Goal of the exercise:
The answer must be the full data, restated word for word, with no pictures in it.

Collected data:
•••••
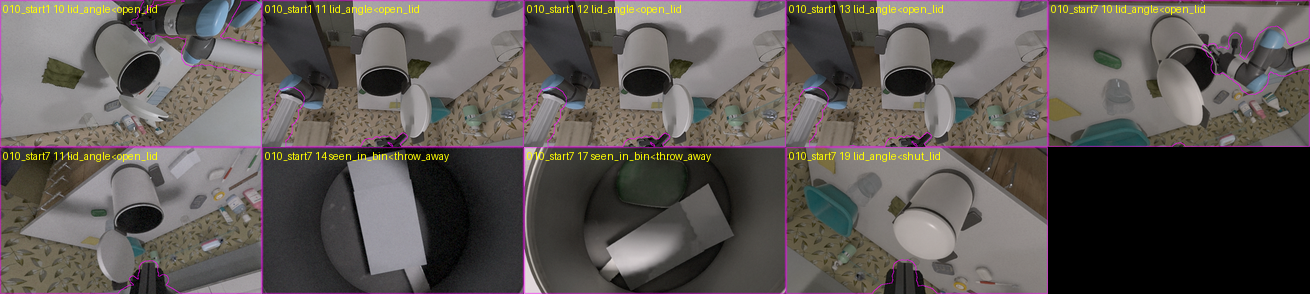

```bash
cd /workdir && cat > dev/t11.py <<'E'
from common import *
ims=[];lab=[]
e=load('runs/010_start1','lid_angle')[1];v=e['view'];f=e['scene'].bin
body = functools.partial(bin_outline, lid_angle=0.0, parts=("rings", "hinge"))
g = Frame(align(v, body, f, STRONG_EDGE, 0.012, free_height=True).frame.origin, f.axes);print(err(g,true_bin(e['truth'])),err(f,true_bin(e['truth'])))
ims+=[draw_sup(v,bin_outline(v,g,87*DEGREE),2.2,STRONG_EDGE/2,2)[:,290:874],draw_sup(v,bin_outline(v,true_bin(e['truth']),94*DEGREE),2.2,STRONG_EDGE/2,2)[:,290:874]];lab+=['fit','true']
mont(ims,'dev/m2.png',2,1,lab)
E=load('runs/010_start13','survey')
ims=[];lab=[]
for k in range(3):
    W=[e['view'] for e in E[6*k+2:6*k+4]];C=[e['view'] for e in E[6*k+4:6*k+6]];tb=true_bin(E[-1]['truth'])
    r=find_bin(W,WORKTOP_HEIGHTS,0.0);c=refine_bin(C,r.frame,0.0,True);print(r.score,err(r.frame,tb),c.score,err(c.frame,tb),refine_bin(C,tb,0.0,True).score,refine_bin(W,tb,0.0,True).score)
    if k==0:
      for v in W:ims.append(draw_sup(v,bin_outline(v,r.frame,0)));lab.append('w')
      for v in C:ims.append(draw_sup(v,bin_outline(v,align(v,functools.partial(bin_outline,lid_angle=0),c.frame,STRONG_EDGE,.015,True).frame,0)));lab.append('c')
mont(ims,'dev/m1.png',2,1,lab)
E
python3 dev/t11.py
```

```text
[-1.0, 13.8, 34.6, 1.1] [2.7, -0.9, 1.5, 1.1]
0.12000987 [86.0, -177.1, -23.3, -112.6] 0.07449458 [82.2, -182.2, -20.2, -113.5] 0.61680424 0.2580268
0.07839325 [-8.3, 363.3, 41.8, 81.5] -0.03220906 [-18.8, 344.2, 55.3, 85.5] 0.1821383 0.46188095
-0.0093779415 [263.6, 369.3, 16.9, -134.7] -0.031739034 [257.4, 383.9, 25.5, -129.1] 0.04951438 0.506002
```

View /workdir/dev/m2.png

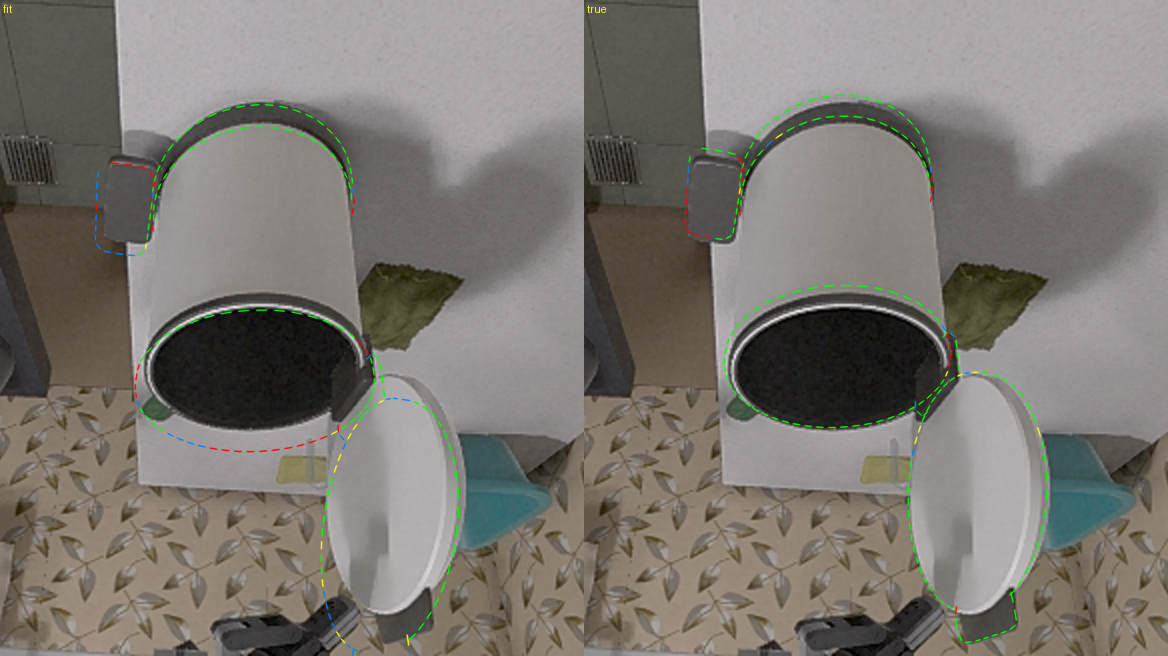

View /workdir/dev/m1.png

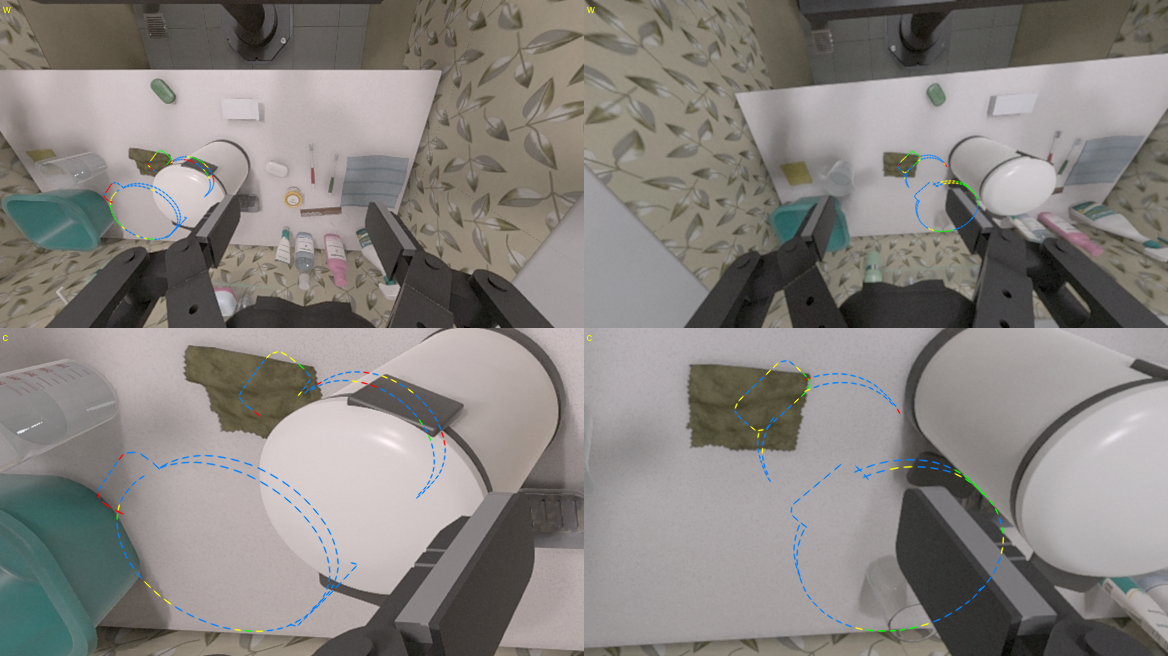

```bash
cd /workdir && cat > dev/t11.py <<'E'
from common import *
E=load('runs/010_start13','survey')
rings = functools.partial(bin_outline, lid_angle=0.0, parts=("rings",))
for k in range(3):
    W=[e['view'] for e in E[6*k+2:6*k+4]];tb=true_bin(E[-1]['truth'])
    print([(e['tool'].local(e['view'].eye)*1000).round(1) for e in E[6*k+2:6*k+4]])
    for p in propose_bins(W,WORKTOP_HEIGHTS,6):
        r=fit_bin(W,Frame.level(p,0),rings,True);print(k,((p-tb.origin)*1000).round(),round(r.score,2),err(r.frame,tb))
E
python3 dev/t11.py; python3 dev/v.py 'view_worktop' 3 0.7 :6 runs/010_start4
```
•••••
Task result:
```bash
cd /workdir && cat > dev/t11.py <<'E'
from common import *
ims=[];lab=[]
e=load('runs/010_start1','lid_angle')[1];v=e['view'];f=e['scene'].bin
body = functools.partial(bin_outline, lid_angle=0.0, parts=("rings", "hinge"))
g = Frame(align(v, body, f, STRONG_EDGE, 0.012, free_height=True).frame.origin, f.axes);print(err(g,true_bin(e['truth'])),err(f,true_bin(e['truth'])))
ims+=[draw_sup(v,bin_outline(v,g,87*DEGREE),2.2,STRONG_EDGE/2,2)[:,290:874],draw_sup(v,bin_outline(v,true_bin(e['truth']),94*DEGREE),2.2,STRONG_EDGE/2,2)[:,290:874]];lab+=['fit','true']
mont(ims,'dev/m2.png',2,1,lab)
E=load('runs/010_start13','survey')
ims=[];lab=[]
for k in range(3):
    W=[e['view'] for e in E[6*k+2:6*k+4]];C=[e['view'] for e in E[6*k+4:6*k+6]];tb=true_bin(E[-1]['truth'])
    r=find_bin(W,WORKTOP_HEIGHTS,0.0);c=refine_bin(C,r.frame,0.0,True);print(r.score,err(r.frame,tb),c.score,err(c.frame,tb),refine_bin(C,tb,0.0,True).score,refine_bin(W,tb,0.0,True).score)
    if k==0:
      for v in W:ims.append(draw_sup(v,bin_outline(v,r.frame,0)));lab.append('w')
      for v in C:ims.append(draw_sup(v,bin_outline(v,align(v,functools.partial(bin_outline,lid_angle=0),c.frame,STRONG_EDGE,.015,True).frame,0)));lab.append('c')
mont(ims,'dev/m1.png',2,1,lab)
E
python3 dev/t11.py
```

```text
[-1.0, 13.8, 34.6, 1.1] [2.7, -0.9, 1.5, 1.1]
0.12000987 [86.0, -177.1, -23.3, -112.6] 0.07449458 [82.2, -182.2, -20.2, -113.5] 0.61680424 0.2580268
0.07839325 [-8.3, 363.3, 41.8, 81.5] -0.03220906 [-18.8, 344.2, 55.3, 85.5] 0.1821383 0.46188095
-0.0093779415 [263.6, 369.3, 16.9, -134.7] -0.031739034 [257.4, 383.9, 25.5, -129.1] 0.04951438 0.506002
```

View /workdir/dev/m2.png


View /workdir/dev/m1.png


```bash
cd /workdir && cat > dev/t11.py <<'E'
from common import *
E=load('runs/010_start13','survey')
rings = functools.partial(bin_outline, lid_angle=0.0, parts=("rings",))
for k in range(3):
    W=[e['view'] for e in E[6*k+2:6*k+4]];tb=true_bin(E[-1]['truth'])
    print([(e['tool'].local(e['view'].eye)*1000).round(1) for e in E[6*k+2:6*k+4]])
    for p in propose_bins(W,WORKTOP_HEIGHTS,6):
        r=fit_bin(W,Frame.level(p,0),rings,True);print(k,((p-tb.origin)*1000).round(),round(r.score,2),err(r.frame,tb))
E
python3 dev/t11.py; python3 dev/v.py 'view_worktop' 3 0.7 :6 runs/010_start4
```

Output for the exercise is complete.